There is, however, one famous monologue delivered by a mother in grief. Shakespeare must’ve had an extraordinary lad in his troupe to perform this. I hate to end this blog–on Mother’s Day–on a negative note. But in writing this speech, Shakespeare shows he strived to reveal a mother’s love, and the kind of raging grief the deaths of sons could elicit. It’s a powerful speech, words that could only ever come from the heart of a Mother.

From Richard III, here is Queen Margaret’s magnificent speech:

QUEEN MARGARET:

If ancient sorrow be most reverent,

Give mine the benefit of seniory

And let my griefs frown on the upper hand.

If sorrow can admit society,

Tell over your woes again by viewing mine.

I had an Edward, till a Richard killed him;

I had a Harry, till a Richard killed him:

Thou hadst an Edward, till a Richard killed him;

Thou hadst a Richard, till a Richard killed him.

Thou hadst a Clarence too, and Richard killed him.

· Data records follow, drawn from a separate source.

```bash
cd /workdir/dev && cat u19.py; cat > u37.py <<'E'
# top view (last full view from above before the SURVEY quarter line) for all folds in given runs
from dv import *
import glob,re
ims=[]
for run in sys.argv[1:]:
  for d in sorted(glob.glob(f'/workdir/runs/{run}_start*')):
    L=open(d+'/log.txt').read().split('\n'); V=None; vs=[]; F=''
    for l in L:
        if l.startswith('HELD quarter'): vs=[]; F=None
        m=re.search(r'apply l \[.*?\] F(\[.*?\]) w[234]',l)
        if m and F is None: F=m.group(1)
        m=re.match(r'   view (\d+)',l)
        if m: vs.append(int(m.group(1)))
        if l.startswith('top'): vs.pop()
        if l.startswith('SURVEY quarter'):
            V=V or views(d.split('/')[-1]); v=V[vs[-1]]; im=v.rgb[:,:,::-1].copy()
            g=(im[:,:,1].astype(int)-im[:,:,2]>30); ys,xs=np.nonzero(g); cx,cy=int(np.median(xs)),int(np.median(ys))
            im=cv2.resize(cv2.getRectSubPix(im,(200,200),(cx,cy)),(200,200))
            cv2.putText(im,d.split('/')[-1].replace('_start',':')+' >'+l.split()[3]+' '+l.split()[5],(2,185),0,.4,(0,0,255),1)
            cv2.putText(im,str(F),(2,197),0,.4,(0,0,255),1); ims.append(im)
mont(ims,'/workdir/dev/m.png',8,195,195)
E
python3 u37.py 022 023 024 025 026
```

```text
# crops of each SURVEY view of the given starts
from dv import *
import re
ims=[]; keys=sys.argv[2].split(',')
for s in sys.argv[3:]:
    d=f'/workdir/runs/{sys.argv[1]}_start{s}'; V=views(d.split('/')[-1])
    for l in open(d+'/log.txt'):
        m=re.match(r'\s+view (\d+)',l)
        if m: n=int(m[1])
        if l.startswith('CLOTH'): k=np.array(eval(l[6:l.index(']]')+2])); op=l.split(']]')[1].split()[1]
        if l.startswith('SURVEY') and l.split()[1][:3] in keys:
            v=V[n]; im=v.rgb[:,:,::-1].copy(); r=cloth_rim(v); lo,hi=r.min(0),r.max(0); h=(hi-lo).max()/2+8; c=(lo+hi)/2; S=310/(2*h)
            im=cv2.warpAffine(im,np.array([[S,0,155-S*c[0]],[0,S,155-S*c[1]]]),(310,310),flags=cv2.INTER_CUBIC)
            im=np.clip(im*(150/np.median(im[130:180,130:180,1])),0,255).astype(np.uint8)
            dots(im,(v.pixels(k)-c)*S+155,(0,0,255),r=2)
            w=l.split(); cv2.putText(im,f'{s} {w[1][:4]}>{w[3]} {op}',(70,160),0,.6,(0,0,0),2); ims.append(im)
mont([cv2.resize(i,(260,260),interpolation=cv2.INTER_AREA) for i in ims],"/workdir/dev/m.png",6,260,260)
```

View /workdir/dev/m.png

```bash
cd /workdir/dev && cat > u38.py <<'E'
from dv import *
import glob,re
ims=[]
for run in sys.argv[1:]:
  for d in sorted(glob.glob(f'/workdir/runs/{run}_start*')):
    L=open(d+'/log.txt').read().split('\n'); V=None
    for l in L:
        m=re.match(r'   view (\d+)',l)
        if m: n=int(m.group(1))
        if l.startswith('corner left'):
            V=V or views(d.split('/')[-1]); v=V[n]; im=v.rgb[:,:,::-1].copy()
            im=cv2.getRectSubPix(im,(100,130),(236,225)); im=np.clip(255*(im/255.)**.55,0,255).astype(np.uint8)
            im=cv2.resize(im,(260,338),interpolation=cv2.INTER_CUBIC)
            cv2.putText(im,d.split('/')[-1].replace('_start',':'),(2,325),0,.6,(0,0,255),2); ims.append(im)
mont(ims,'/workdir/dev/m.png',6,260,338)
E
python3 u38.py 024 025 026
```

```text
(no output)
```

From forth the kennel of thy womb hath crept

A hellhound that doth hunt us all to death:

That dog, that had his teeth before his eyes,

To worry lambs and lap their gentle blood,

That foul defacer of God’s handiwork,

That excellent grand tyrant of the earth

That reigns in gallèd eyes of weeping souls,

Thy womb let loose to chase us to our graves.

O upright, just, and true-disposing God,

How do I thank thee that this carnal cur

Preys on the issue of his mother’s body

And makes her pew-fellow with others’ moan!

Bear with me! I am hungry for revenge,

And now I cloy me with beholding it.

Thy Edward he is dead, that killed my Edward;

Thy other Edward dead, to quit my Edward;

Young York he is but boot, because both they

Matched not the high perfection of my loss.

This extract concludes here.